Sam, under Dan's guidance, began to smear an unpainted part of the wall while Jean and Eloise put out tea things on a bridge table. Barbara, somewhat awed, watched the proceedings in silence.

“Don't judge it the way it is now,” Jean said. “We have three gallery rooms right through the building, front to rear. The rear room has a skylight. The floor will be carpeted, pale tan, just a shade darker than cream. Spots to light the pictures. The office is off the middle room.”

“It's going to damn well be the classiest gallery west of the Rockies,” Dan said.

“More paint,” Sam said.

“We deal in only the Moderns,” Jean went on. “Nothing farther back than the Expressionists. They are going to look at Pollock, Rothko, Ajay, Klee, Calder, Kandinski, and Marin, and they are going to like them and appreciate them and buy them, and the Philistines will be vanquished.”

“Whatever that means,” Dan agreed.

“Will he eat oatmeal cookies?” Eloise asked.

“He loves them.”

“I see it, but I don't believe it,” Barbara said, removing the brush from Sam's hand and trying to wipe the paint off his face while he protested violently. “Only because we're going to have oatmeal cookies,” she explained to him. “Or would you rather paint? Paint or cookies?”

“Cookies,” Sam decided instantly.

“Takes after his grandfather,” Jean said. “What don't you believe, Bobby?”

“Dan Lavette painting walls. Jean Seldon in jeans—I'm not trying to pun—and work shirt. Who was it said, ‘There is no San Francisco society without Jean Seldon?'”

“But I'm not Jean Seldon. I have been Jean Lavette, Jean Whittier, and now we're giving Jean Lavette another try.
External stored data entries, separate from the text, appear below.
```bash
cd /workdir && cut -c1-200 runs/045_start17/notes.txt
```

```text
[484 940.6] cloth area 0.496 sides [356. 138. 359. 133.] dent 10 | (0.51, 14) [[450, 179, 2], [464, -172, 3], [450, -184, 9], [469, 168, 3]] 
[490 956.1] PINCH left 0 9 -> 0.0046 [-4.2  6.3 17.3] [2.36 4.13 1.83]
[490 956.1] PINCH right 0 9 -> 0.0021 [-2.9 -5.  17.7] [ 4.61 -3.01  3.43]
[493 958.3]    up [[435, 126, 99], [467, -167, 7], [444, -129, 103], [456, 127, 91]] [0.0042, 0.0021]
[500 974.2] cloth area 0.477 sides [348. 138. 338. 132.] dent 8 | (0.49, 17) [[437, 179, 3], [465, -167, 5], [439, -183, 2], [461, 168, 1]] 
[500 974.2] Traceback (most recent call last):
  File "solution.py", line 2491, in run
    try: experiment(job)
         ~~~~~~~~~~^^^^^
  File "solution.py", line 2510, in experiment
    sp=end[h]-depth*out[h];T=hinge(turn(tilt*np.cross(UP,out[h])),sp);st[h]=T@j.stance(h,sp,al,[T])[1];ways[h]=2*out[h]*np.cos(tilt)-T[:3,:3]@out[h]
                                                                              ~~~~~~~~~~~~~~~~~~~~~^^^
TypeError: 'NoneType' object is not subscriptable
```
It's a whole new ball game, as your old man would say. We're having more fun than any of us ever dreamed of having, and who knows, we may make some history.”

“But, mother, you can't sell those artists in San Francisco. You know that. Oh, they might buy a Georgia O'Keeffe, if it's a bona fide buffalo skull that they can recognize, but Calder and Klee? Never.”

“We shall educate them, shall we not, Eloise?”

“We'll try.”

“And how does it work? Are you all three partners?”

“Only the ladies,” Dan said. “I'm the janitor.”

“And what about your boat, daddy? And the days you and mother are going to spend sailing the bay?”

“That's not out. I'm doing a whole new set of plans. I'm not sure I want a yawl. I'm not completely sold on it, so now I'm designing a cutter. Don't you worry. Another year, and Sam'll be able to sail with me. Between him and Freddie, I have me a crew. What about it, Eloise, will you let me teach Freddie how to sail a boat?”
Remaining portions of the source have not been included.